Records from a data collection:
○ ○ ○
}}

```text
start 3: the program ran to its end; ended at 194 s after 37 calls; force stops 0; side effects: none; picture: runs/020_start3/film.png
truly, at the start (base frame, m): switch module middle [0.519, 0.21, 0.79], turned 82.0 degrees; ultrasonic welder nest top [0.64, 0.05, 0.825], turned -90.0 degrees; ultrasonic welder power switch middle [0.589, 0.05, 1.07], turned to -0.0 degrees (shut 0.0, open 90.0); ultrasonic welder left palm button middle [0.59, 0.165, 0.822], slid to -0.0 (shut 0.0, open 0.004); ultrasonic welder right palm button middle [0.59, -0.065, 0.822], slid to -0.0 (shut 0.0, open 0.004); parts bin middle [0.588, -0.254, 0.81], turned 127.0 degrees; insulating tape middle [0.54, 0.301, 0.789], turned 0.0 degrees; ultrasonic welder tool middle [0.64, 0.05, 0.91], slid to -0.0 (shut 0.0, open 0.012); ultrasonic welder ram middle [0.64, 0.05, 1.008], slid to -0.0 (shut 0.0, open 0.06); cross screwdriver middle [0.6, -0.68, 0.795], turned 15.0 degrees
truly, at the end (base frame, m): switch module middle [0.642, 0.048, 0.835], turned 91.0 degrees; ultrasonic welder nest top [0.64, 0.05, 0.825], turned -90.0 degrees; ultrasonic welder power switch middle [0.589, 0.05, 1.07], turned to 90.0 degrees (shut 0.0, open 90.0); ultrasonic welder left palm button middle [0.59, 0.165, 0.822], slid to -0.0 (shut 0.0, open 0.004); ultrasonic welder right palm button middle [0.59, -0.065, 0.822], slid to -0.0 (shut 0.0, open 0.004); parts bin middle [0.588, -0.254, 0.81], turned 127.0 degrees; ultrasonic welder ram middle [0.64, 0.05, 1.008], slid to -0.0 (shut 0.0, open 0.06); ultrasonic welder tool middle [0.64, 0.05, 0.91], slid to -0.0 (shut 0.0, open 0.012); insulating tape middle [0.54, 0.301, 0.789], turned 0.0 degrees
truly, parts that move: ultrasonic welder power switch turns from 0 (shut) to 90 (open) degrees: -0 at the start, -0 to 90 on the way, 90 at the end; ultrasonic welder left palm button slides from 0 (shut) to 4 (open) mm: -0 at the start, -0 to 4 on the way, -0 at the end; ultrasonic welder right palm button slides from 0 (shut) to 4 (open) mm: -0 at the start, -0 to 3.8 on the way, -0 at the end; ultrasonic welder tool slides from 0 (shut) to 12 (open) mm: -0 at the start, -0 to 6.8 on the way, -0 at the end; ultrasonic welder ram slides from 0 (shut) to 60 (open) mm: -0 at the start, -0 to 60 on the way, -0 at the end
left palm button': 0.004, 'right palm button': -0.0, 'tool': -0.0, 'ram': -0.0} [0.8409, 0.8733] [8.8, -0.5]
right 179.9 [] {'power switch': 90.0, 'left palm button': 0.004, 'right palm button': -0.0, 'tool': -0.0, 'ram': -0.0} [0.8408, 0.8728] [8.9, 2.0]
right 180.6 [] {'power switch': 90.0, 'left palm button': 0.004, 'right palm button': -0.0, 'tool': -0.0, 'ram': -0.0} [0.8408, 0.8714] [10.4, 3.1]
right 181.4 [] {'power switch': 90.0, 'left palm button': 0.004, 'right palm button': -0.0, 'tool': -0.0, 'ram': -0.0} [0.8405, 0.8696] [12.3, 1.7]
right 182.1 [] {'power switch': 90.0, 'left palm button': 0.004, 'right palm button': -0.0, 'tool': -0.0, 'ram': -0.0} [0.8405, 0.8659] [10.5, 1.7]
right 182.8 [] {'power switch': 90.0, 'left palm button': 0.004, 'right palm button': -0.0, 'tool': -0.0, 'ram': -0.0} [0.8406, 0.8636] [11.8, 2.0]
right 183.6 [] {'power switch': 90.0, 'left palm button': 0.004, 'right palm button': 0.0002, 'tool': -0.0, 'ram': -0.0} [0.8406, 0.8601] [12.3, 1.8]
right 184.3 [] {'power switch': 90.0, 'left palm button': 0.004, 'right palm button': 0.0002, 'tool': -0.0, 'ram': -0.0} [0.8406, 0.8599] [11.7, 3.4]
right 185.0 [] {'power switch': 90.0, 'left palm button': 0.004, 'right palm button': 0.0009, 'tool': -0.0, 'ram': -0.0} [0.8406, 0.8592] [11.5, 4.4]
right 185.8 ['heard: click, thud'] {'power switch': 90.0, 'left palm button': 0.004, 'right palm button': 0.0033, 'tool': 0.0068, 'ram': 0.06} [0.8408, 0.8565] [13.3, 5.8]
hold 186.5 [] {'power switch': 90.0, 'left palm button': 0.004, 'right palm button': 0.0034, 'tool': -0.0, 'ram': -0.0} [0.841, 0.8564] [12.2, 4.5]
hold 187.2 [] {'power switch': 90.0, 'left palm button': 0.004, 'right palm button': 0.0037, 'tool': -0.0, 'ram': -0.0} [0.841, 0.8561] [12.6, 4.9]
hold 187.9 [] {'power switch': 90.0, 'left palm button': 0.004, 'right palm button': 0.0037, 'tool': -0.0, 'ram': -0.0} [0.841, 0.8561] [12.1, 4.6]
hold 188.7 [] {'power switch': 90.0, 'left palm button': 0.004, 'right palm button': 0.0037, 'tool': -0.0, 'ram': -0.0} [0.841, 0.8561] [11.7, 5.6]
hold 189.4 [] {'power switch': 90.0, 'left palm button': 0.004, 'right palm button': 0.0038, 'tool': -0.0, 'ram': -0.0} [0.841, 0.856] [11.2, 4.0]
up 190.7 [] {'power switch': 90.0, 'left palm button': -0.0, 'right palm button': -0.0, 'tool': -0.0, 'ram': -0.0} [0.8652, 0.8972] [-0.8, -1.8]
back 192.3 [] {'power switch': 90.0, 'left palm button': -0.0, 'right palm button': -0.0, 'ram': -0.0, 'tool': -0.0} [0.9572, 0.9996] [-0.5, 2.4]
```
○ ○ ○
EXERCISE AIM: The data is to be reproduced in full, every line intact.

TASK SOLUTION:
}}

```text
start 3: the program ran to its end; ended at 194 s after 37 calls; force stops 0; side effects: none; picture: runs/020_start3/film.png
truly, at the start (base frame, m): switch module middle [0.519, 0.21, 0.79], turned 82.0 degrees; ultrasonic welder nest top [0.64, 0.05, 0.825], turned -90.0 degrees; ultrasonic welder power switch middle [0.589, 0.05, 1.07], turned to -0.0 degrees (shut 0.0, open 90.0); ultrasonic welder left palm button middle [0.59, 0.165, 0.822], slid to -0.0 (shut 0.0, open 0.004); ultrasonic welder right palm button middle [0.59, -0.065, 0.822], slid to -0.0 (shut 0.0, open 0.004); parts bin middle [0.588, -0.254, 0.81], turned 127.0 degrees; insulating tape middle [0.54, 0.301, 0.789], turned 0.0 degrees; ultrasonic welder tool middle [0.64, 0.05, 0.91], slid to -0.0 (shut 0.0, open 0.012); ultrasonic welder ram middle [0.64, 0.05, 1.008], slid to -0.0 (shut 0.0, open 0.06); cross screwdriver middle [0.6, -0.68, 0.795], turned 15.0 degrees
truly, at the end (base frame, m): switch module middle [0.642, 0.048, 0.835], turned 91.0 degrees; ultrasonic welder nest top [0.64, 0.05, 0.825], turned -90.0 degrees; ultrasonic welder power switch middle [0.589, 0.05, 1.07], turned to 90.0 degrees (shut 0.0, open 90.0); ultrasonic welder left palm button middle [0.59, 0.165, 0.822], slid to -0.0 (shut 0.0, open 0.004); ultrasonic welder right palm button middle [0.59, -0.065, 0.822], slid to -0.0 (shut 0.0, open 0.004); parts bin middle [0.588, -0.254, 0.81], turned 127.0 degrees; ultrasonic welder ram middle [0.64, 0.05, 1.008], slid to -0.0 (shut 0.0, open 0.06); ultrasonic welder tool middle [0.64, 0.05, 0.91], slid to -0.0 (shut 0.0, open 0.012); insulating tape middle [0.54, 0.301, 0.789], turned 0.0 degrees
truly, parts that move: ultrasonic welder power switch turns from 0 (shut) to 90 (open) degrees: -0 at the start, -0 to 90 on the way, 90 at the end; ultrasonic welder left palm button slides from 0 (shut) to 4 (open) mm: -0 at the start, -0 to 4 on the way, -0 at the end; ultrasonic welder right palm button slides from 0 (shut) to 4 (open) mm: -0 at the start, -0 to 3.8 on the way, -0 at the end; ultrasonic welder tool slides from 0 (shut) to 12 (open) mm: -0 at the start, -0 to 6.8 on the way, -0 at the end; ultrasonic welder ram slides from 0 (shut) to 60 (open) mm: -0 at the start, -0 to 60 on the way, -0 at the end
left palm button': 0.004, 'right palm button': -0.0, 'tool': -0.0, 'ram': -0.0} [0.8409, 0.8733] [8.8, -0.5]
right 179.9 [] {'power switch': 90.0, 'left palm button': 0.004, 'right palm button': -0.0, 'tool': -0.0, 'ram': -0.0} [0.8408, 0.8728] [8.9, 2.0]
right 180.6 [] {'power switch': 90.0, 'left palm button': 0.004, 'right palm button': -0.0, 'tool': -0.0, 'ram': -0.0} [0.8408, 0.8714] [10.4, 3.1]
right 181.4 [] {'power switch': 90.0, 'left palm button': 0.004, 'right palm button': -0.0, 'tool': -0.0, 'ram': -0.0} [0.8405, 0.8696] [12.3, 1.7]
right 182.1 [] {'power switch': 90.0, 'left palm button': 0.004, 'right palm button': -0.0, 'tool': -0.0, 'ram': -0.0} [0.8405, 0.8659] [10.5, 1.7]
right 182.8 [] {'power switch': 90.0, 'left palm button': 0.004, 'right palm button': -0.0, 'tool': -0.0, 'ram': -0.0} [0.8406, 0.8636] [11.8, 2.0]
right 183.6 [] {'power switch': 90.0, 'left palm button': 0.004, 'right palm button': 0.0002, 'tool': -0.0, 'ram': -0.0} [0.8406, 0.8601] [12.3, 1.8]
right 184.3 [] {'power switch': 90.0, 'left palm button': 0.004, 'right palm button': 0.0002, 'tool': -0.0, 'ram': -0.0} [0.8406, 0.8599] [11.7, 3.4]
right 185.0 [] {'power switch': 90.0, 'left palm button': 0.004, 'right palm button': 0.0009, 'tool': -0.0, 'ram': -0.0} [0.8406, 0.8592] [11.5, 4.4]
right 185.8 ['heard: click, thud'] {'power switch': 90.0, 'left palm button': 0.004, 'right palm button': 0.0033, 'tool': 0.0068, 'ram': 0.06} [0.8408, 0.8565] [13.3, 5.8]
hold 186.5 [] {'power switch': 90.0, 'left palm button': 0.004, 'right palm button': 0.0034, 'tool': -0.0, 'ram': -0.0} [0.841, 0.8564] [12.2, 4.5]
hold 187.2 [] {'power switch': 90.0, 'left palm button': 0.004, 'right palm button': 0.0037, 'tool': -0.0, 'ram': -0.0} [0.841, 0.8561] [12.6, 4.9]
hold 187.9 [] {'power switch': 90.0, 'left palm button': 0.004, 'right palm button': 0.0037, 'tool': -0.0, 'ram': -0.0} [0.841, 0.8561] [12.1, 4.6]
hold 188.7 [] {'power switch': 90.0, 'left palm button': 0.004, 'right palm button': 0.0037, 'tool': -0.0, 'ram': -0.0} [0.841, 0.8561] [11.7, 5.6]
hold 189.4 [] {'power switch': 90.0, 'left palm button': 0.004, 'right palm button': 0.0038, 'tool': -0.0, 'ram': -0.0} [0.841, 0.856] [11.2, 4.0]
up 190.7 [] {'power switch': 90.0, 'left palm button': -0.0, 'right palm button': -0.0, 'tool': -0.0, 'ram': -0.0} [0.8652, 0.8972] [-0.8, -1.8]
back 192.3 [] {'power switch': 90.0, 'left palm button': -0.0, 'right palm button': -0.0, 'ram': -0.0, 'tool': -0.0} [0.9572, 0.9996] [-0.5, 2.4]
```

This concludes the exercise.